Exercise: Walked Tucker around the neighborhood both days, including twice today. Walked down to campus today.

Stimulants: None / Dr. Pepper.

Today's Opening Passage(s):

Saturday: In the beginning, what Kwewu wanted was impossible. This did not slow down his work, however.

The oldest main canal and distribution canals carrying water into the fields, complete with weirs, headgates, and water control gates, had been created over four centuries before by the labor of hundreds and then thousands of people. They were the central nexus of Hohokam development, the people's independence channeled into a centralized control the same way the canals and gates channeled the water. Even if Kwewu had thousands of people at his disposal—which he didn’t—his project to fill the Valley of the Sun with water would still take years. Even with hundreds, it would stretch beyond his lifetime.

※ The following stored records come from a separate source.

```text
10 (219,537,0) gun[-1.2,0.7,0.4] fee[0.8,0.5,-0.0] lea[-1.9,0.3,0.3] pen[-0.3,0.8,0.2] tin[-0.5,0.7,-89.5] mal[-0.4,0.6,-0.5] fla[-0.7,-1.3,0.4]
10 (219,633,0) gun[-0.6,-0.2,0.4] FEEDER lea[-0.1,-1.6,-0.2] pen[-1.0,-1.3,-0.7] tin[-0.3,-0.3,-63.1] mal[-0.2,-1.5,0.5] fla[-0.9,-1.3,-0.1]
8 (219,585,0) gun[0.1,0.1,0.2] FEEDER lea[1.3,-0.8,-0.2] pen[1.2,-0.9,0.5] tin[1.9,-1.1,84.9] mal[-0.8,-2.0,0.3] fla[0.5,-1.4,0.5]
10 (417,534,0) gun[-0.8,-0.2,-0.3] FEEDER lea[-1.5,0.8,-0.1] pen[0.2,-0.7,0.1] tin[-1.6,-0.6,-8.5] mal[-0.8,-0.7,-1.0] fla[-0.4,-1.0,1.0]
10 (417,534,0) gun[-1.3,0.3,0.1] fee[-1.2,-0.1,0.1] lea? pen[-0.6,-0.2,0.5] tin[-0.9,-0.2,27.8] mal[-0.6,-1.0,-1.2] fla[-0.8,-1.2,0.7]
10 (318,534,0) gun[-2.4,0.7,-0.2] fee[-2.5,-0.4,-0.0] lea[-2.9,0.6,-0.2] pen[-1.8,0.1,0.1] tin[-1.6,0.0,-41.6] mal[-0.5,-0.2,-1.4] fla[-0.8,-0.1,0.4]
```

Today: He was not simply being generous. Instead, he was remembering the attack that damaged his family so badly, then the second one where Judumi went insane for awhile. The Hohokam always took the best of what they found to weave into the Himthag, their way of life. No matter how strange, if it was good it could become part of Hohokam culture. It had worked for ideas, prayers, rituals, art, medicine...why not people too?

Non-Research / Review Books In Progress: Michener; Davis; The Ballad of Frankie Silver by Sharyn McCrumb.